When per-graph scoping applies

Auto-resolution is an endpoint feature. With a file-based schema and no namedGraphs mapping, every term is validated against all loaded profiles at once, so there are no per-graph cross-profile errors. Per-graph scoping happens either here (auto-detected from the endpoint) or when you map graphs to profiles by hand with namedGraphs.

From Java

import de.soptim.opencgmes.cimvocabcheck.core.schema.EndpointSchema;
import de.soptim.opencgmes.cimvocabcheck.core.schema.EndpointSchemaLoader;
import de.soptim.opencgmes.cimvocabcheck.core.SparqlValidationApi;
import de.soptim.opencgmes.cimvocabcheck.core.SparqlValidationResult;
import java.time.Duration;

EndpointSchema es = EndpointSchemaLoader.loadFromEndpoint(
"http://localhost:3030/cgmes/query", Duration.ofSeconds(30));

if (!es.hasSchema()) {
// Reachable, but no CIM schema graphs found — warn and fall back to syntax-only.
SparqlValidationResult r = SparqlValidationApi.checkSyntaxOnly(queryText);
} else {
SparqlValidationApi api = new SparqlValidationApi(es.index());
// es.namedGraphScope() maps each instance graph to its detected profile(s):
SparqlValidationResult r = api.validateSparql(queryText, es.namedGraphScope());
// es.unmatchedGraphs() lists instance graphs that matched no known profile.
}

A Fuseki …/update URL is tolerated (its …/query sibling is used automatically). For in-process datasets or tests, pass a SparqlGraphSource to EndpointSchemaLoader.load(...) instead.

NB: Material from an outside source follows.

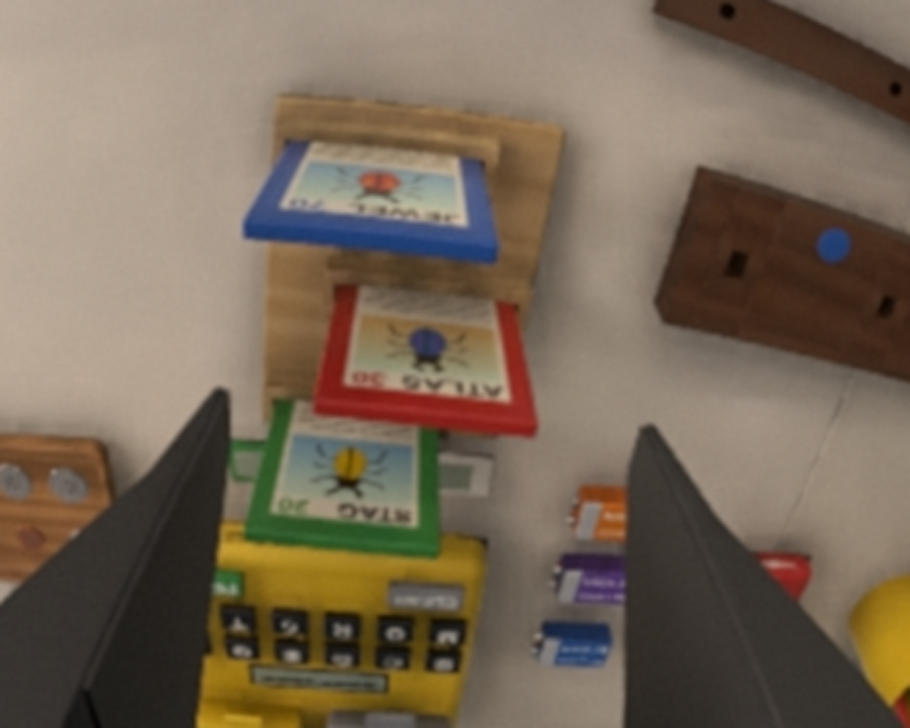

!es.hasSchema() covers two different situations, both distinguishable via es.schemaGraphNames() and es.unresolvedReason():

  • No schema-like graphs at all (schemaGraphNames() empty) — the endpoint genuinely hosts no rdfs:Class/owl:Ontology graph.
  • Schema graphs found, but none resolved to a CIM profile (schemaGraphNames() non-empty, unresolvedReason() set) — almost always an unrecognized cim namespace. Register it with cimNamespaces in opencgmes.jsonc and reload.

The CLI and language server print distinct warnings for each case rather than a single generic "no schema" message.

From the CLI

java -jar cimvocabcheck-cli.jar \
--endpoint http://localhost:3030/cgmes/query path/to/query.rq

If the endpoint exposes no CIM schema graphs, validation falls back to a syntax-only check with a warning. Pass --strict-endpoint to make that case a hard failure (exit 2) instead — so a misconfigured pipeline breaks visibly rather than silently checking only syntax. See the CLI page.

From a SPARQL Notebook cell

In CIMNotebook, a notebook cell can name its schema endpoint inline:

# [endpoint=http://localhost:3030/cgmes/query]
SELECT * WHERE { ?s a cim:ACLineSegment }

Assumptions & limitations

  • The CGMES profiles must be stored in per-profile named graphs (graphs declaring rdfs:Class / owl:Ontology). A schema kept entirely in the default graph, or mixed with instance data in one graph, is not discovered.
  • A profile graph that declares neither an rdfs:Class nor an owl:Ontology (rare — e.g. some header/boundary profiles) is not picked up by the enumeration filter.
  • Graphs fetched over SPARQL usually carry no prefix declarations, so a custom cim namespace can only be recognized once it's registered — via cimNamespacesbefore the endpoint load runs; there's no way to auto-detect an unregistered custom namespace from namespace-less graph content alone.

See Known limitations for the broader picture.